She pressed her hand to her chest, over the sapphire necklace, and smiled—a real smile, the kind that reached her eyes and made her face feel unfamiliar.

She didn't see him.

Didn't notice the tall figure leaning against the hedge, arms crossed, green eyes tracking her movement through the darkness.

She walked right into him.

"Oh—" She stumbled, her hands flying out to catch herself, and found her palms pressed against a broad, familiar chest.

Familiar in a way that made her blood run cold.

"Careful, little moon."

Ethan's voice. Low. Rough. Edged with something she couldn't name.

Serene jerked back as if burned, her face draining of color. The warmth of the evening evaporated, replaced by the old familiar chill of his presence.

He looked at her—really looked, taking in the velvet dress, the sapphire necklace, the carefully styled hair, the flush that still lingered on her cheeks from happiness that had nothing to do with him.

"Out late," he observed. "With Marcer, I assume?"

She didn't respond. Couldn't respond. Her hands were shaking too much to sign.

Ethan stepped closer, and she stepped back instinctively, her spine meeting the cold bark of the hedge.

"You look..." He paused, his green eyes traveling over her with an intensity that made her skin crawl. "Different. Happy."

The word came out like an accusation.

Serene found her notepad, her fingers trembling as she wrote. She thrust it toward him like a shield.

Are you blind, brother-in-law?

The words hit him like a slap.

Brother-in-law.

She'd never called him that before. Never acknowledged the connection that would bind them in three days—him married to Ava, her married to Clive, forced into a familial relationship neither of them wanted.

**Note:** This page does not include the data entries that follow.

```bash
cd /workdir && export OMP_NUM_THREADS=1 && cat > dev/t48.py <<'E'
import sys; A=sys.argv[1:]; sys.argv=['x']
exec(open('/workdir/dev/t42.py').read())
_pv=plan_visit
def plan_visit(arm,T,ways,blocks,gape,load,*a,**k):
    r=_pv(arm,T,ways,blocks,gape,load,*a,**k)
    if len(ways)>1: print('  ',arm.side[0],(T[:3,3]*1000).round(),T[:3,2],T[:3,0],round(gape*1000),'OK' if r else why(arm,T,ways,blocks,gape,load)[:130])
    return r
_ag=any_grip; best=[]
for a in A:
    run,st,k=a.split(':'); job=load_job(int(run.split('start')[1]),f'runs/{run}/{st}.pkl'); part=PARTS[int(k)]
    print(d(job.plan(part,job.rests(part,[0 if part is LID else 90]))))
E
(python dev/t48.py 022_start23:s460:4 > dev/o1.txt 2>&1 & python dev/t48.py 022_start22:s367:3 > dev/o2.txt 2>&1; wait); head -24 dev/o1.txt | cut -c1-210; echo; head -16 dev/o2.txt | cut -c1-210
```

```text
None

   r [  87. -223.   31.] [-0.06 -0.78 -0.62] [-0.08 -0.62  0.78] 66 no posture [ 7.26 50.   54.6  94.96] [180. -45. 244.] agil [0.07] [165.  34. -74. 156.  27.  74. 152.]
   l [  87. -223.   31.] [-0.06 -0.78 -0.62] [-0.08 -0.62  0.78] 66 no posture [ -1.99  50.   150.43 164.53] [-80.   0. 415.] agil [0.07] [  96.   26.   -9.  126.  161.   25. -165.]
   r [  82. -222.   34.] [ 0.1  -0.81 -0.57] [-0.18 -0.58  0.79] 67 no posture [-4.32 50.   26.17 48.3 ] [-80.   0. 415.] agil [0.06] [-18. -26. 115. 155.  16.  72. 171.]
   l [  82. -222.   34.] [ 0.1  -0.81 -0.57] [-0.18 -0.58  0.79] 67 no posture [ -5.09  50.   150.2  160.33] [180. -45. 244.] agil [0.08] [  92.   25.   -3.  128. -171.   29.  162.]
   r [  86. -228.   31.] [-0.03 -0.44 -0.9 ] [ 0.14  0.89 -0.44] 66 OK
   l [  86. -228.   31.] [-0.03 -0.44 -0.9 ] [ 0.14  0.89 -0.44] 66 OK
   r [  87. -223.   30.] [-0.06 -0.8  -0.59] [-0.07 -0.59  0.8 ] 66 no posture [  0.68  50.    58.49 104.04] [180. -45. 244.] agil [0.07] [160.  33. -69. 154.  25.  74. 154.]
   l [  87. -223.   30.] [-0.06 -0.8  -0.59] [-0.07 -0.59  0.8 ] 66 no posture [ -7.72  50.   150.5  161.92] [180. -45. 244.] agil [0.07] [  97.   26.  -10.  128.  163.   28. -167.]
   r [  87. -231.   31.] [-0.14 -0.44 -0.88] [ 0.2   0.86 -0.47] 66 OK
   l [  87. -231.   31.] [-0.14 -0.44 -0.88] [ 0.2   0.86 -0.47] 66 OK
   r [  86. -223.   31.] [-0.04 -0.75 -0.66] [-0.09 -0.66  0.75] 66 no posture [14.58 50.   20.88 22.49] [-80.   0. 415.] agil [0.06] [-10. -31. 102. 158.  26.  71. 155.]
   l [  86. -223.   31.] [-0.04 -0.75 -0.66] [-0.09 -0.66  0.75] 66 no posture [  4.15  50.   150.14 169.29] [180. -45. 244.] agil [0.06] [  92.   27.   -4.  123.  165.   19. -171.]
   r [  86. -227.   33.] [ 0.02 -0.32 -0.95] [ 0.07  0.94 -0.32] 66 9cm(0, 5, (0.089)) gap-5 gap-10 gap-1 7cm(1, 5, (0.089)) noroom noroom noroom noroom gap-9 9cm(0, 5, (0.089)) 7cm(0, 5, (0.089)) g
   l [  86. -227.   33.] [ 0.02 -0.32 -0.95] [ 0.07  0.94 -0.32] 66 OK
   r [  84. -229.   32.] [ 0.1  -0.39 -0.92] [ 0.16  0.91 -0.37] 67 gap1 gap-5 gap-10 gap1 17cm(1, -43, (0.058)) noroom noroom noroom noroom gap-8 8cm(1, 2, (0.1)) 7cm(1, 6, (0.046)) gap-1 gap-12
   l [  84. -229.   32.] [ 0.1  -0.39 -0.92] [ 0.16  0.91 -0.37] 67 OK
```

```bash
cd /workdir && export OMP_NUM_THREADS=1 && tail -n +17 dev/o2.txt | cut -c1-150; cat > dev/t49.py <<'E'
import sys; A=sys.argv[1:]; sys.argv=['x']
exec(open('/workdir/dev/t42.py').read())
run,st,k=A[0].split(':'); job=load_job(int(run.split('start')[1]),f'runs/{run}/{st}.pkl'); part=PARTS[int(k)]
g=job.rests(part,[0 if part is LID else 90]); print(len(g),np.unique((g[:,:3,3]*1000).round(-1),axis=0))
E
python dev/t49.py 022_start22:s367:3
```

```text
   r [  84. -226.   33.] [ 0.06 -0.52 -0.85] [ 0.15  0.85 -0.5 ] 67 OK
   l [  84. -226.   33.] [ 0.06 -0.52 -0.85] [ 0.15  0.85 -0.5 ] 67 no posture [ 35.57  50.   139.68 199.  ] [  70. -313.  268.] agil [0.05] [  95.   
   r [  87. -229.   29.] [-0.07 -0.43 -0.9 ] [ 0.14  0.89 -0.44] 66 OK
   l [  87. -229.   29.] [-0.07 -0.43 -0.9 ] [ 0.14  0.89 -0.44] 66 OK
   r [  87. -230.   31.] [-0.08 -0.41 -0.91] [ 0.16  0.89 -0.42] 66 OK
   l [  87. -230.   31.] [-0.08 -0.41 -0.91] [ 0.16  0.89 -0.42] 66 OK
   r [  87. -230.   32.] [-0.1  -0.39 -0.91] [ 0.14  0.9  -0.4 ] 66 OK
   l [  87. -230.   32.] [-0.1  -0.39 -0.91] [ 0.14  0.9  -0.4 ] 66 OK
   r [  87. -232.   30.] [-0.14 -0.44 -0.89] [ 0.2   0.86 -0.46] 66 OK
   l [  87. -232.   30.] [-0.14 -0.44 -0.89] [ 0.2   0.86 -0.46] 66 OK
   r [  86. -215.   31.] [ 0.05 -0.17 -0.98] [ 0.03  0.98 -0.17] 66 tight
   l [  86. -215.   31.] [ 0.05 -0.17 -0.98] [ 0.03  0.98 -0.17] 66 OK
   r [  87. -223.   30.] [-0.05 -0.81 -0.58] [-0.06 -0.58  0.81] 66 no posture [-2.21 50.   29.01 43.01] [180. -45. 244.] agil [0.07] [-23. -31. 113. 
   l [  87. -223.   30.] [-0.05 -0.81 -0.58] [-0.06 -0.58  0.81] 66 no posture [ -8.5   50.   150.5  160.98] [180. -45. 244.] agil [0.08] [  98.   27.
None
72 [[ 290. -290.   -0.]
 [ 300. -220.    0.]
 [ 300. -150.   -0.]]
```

"Don't call me that." His voice was sharp.

She wrote again, faster this time: It's what you'll be. What you chose to be. Congratulations.

She tried to step around him, but his hand shot out, catching her wrist.

Not the injured one—the other one, the one that had never known his cruelty. But still, the touch burned.

"Serene." His voice cracked on her name. "Wait."

She looked at his hand on her wrist. Looked at him. Her expression was utterly empty—the blank mask she'd perfected over years of surviving his family's cruelty.

She signed with her free hand, slow and deliberate: Let. Me. Go.

He released her instantly, as if burned.

She walked away without looking back.

Behind her, Ethan stood frozen, watching the woman he'd once loved disappear into the house that had never been her home, wearing a dress that someone else had given her, happy because of someone else's attention.

The jealousy that rose in his chest was so sharp, so unexpected, so completely irrational—given everything he'd done, everything he'd chosen—that it took his breath away.

She was happy.

Without him.

Because of someone else.

And he had absolutely no right to care.

---

Ethan's room was cold, despite the fire crackling in the hearth.

He'd poured himself a whiskey—his third of the night—and stood at the window, staring out at the dark garden where the greenhouse lurked like a ghost. His reflection stared back at him, hollow-eyed and unfamiliar.

Who was he now?

What had he become?

The door opened behind him.

David.

"Brother." David's voice was careful, neutral. "You wanted to see me?"

Ethan didn't turn. "Close the door."

David obeyed, leaning against it with crossed arms. "What's this about?"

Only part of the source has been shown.